WELCOME

You are reading the thoughts of one who has kept them mostly out of the public venue. By virtue of the concept, blogs seem narcissistic so you can expect a lot of personal pronouns to show up.

I don't like being pigeonholed, though many have called me a conservative. I agree with much of what is often considered conservative views, but I do tend to occasionally differ on this view point. I have also been termed opinionated. Well, please remember this is my view, and I consider my view valid until convinced otherwise. That doesn't necessarily make it right; it simply makes it my view.

Please feel free to leave a comment.

NOTE: The posts in this blog are duplicates of the column I write for the Perris City News and Sentinel Weekly.

All right, let's get started. You are about to read neither the rantings of a madman nor the reflections of a genius. Perhaps somewhere in between:

December 19, 2013

Living the Fairy Tale

Fairy tales are created as nonsensical stories meant mainly to entertain children. Here is an adult fairy tale:

Once upon a time, a young drug dealer named Jojo ran out of product to push on children at the local Middle School. He was very depressed because the US Border Patrol had seized a shipment of cocaine the cartel had meant for him. He was distraught and feared he might have to resort to running a chop-shop or prostitution ring if he couldn’t get enough dope to sell to kids.

The Department of Homeland Security decided it would be more compassionate to give Jojo the shipment they confiscated at the border. After all, they had already arrested the drug mule that tried to bring it in.
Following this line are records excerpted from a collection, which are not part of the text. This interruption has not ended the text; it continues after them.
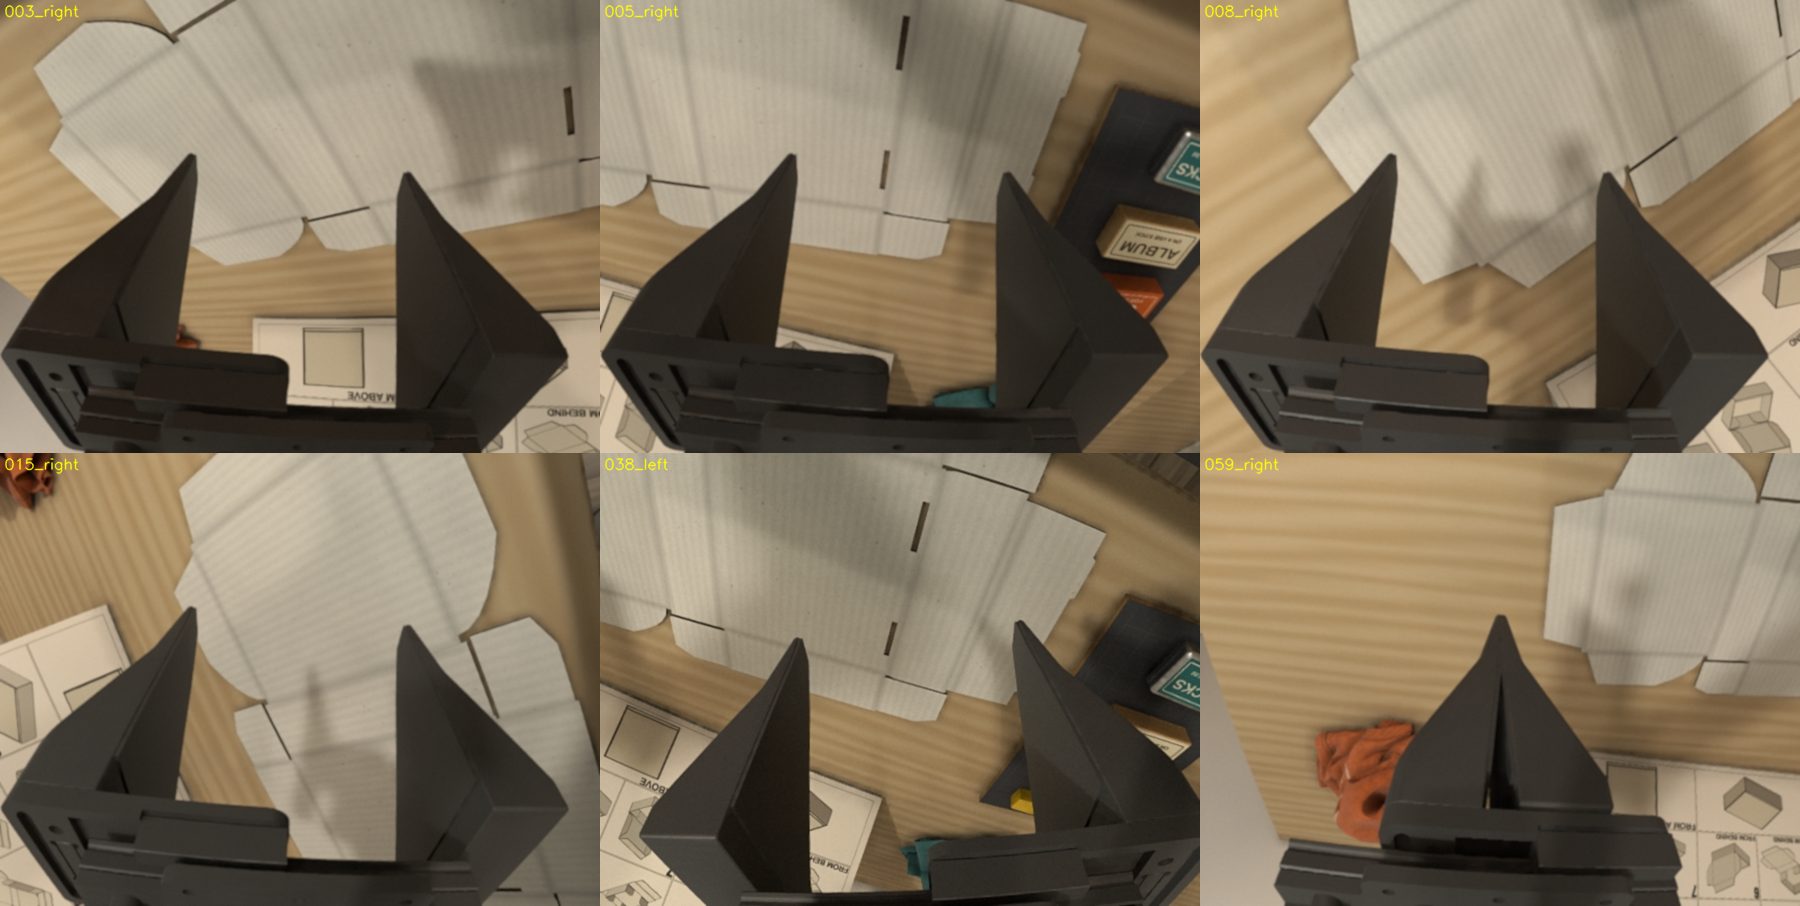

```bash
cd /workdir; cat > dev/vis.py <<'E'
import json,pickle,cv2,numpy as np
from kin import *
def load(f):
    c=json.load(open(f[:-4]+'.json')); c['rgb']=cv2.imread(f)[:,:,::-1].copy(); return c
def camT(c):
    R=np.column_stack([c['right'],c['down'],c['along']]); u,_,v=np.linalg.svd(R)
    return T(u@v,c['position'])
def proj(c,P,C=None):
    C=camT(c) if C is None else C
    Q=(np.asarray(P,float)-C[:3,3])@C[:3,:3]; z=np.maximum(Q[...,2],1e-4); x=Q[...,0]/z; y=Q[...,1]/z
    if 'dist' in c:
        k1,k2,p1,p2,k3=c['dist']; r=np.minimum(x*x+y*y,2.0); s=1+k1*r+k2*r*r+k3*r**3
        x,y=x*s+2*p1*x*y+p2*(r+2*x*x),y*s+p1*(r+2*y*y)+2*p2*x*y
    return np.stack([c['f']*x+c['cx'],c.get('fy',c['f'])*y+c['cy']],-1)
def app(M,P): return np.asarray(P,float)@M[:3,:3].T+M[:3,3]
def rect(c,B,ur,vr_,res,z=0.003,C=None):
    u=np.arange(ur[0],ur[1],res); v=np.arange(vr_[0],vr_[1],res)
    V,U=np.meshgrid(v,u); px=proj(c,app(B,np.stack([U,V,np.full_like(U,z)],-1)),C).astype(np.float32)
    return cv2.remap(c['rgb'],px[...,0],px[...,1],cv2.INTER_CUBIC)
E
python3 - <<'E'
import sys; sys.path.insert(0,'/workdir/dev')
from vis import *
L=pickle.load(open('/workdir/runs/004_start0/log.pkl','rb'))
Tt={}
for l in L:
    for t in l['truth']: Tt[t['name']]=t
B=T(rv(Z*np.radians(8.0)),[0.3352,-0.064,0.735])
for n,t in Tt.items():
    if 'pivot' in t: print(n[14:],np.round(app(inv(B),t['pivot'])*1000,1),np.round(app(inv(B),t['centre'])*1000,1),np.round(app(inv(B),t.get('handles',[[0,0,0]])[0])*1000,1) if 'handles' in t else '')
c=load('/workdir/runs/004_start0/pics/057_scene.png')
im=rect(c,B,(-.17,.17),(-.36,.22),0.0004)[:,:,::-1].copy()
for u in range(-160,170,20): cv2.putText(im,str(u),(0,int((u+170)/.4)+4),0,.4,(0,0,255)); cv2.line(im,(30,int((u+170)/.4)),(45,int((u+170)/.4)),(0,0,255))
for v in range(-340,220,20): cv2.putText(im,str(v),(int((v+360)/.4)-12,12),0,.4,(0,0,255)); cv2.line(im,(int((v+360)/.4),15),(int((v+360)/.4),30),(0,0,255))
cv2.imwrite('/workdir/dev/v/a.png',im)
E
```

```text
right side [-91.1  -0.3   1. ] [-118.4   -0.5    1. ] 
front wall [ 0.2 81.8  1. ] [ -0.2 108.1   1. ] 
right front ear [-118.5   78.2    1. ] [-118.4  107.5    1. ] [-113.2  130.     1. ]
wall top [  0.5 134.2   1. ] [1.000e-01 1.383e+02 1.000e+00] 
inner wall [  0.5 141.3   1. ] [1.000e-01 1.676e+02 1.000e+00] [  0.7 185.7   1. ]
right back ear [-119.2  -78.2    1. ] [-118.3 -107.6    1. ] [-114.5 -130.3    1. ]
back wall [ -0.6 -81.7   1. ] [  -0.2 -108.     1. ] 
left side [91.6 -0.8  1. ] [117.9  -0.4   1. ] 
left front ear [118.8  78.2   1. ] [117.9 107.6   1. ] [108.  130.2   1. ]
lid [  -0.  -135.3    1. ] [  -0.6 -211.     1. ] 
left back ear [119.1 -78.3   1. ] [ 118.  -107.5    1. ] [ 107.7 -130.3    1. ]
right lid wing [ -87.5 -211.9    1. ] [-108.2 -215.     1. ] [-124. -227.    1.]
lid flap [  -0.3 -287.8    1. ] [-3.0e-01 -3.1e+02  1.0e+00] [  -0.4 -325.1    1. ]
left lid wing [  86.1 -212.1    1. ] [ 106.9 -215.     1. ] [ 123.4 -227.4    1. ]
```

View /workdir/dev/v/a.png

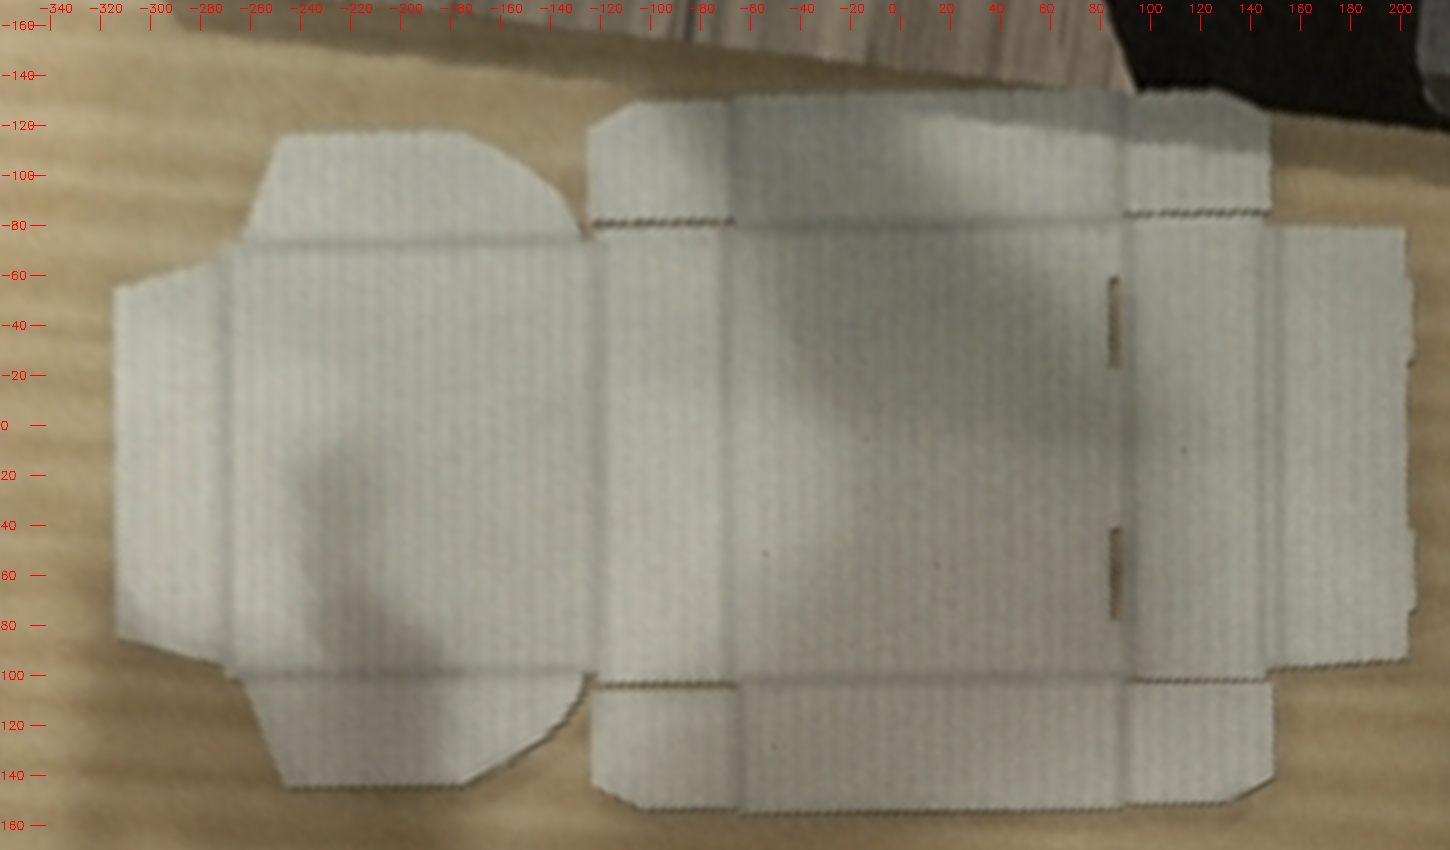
Jojo was so grateful he wrote a personal note of thanks to President Obama, and the children at the Middle School lived high ever after.

Okay, I said it was a fairy tale. The entire story premise is absurd. Why would anyone in our government want to forward the interdicted package confiscated from smugglers to the intended criminal recipient? That is precisely what Texas US District Judge Andrew S. Hansen thought when he discovered a DHS policy regarding smuggled children of illegal immigrants (see http://www.foxnews.com/politics/2013/12/19/judge-claims-dhs-parents-smuggle/).

Is this a great country or what? The people running the US Border Patrol and responsible for securing our borders are in fact complicit in breaking the very law they are charged with enforcing. Talk about the fox guarding the hen house …

We have people who are living in the country illegally now paying smugglers to bring their children across the border. When the Border Patrol catches them entering illegally, they reward the parents by dropping the kids on their doorstep. Apparently, two wrongs do make a right!

So now, we have a whole family of people living illegally in the country. Isn’t that heartwarming? Now the children can go to American schools and are now eligible for education under the Dream Act. In California and several other states, they can get drivers licenses when they turn 16, and with Obamacare they can now get healthcare under their parents’ insurance.

Their parents can’t legally get a social security card … yet, but they and their children can get disability coverage even though they never paid a dime toward it. If they or their parents can’t find a job, they can go on welfare. And oh, by the way, if the parents are collecting welfare, they now have increased their support from taxpayers by increasing the family size in the US.

Now that Obama has managed to pack critical government offices with liberals, it’s not surprising that the DHS claims this is the “compassionate” thing to do. They claim they are uniting families. But if they deported the parents, as the law requires, the family would be united in their home country. Is that any less compassionate?

All right, I get it. Central America is a dangerous place. The drug cartels are the de facto government in most of those countries. Violence, murder, kidnappings, and crime are a way of life and amount to big business there. It is hard to make an honest living in places like that.

The fact is, though, someone down there is living large. There are big (legitimate) businesses in those countries. Mexico had a higher GDP than Canada last year. With NAFTA the law of the land, many of the products we buy here are manufactured in Central America. If the crime rate and living standard were on par with us, there would be no reason to cross our border illegally. Their governments need to get their act together, oust the drug cartels, execute cartel leaders, eradicate the drug crops, seriously clamp down on corruption, and let the legitimate business environment spread its benefit throughout the land.


If we deport the 22 million illegals now here and keep them from coming back, maybe – just maybe – they might force their own governments to do the right thing. Now that’s compassion bound to last.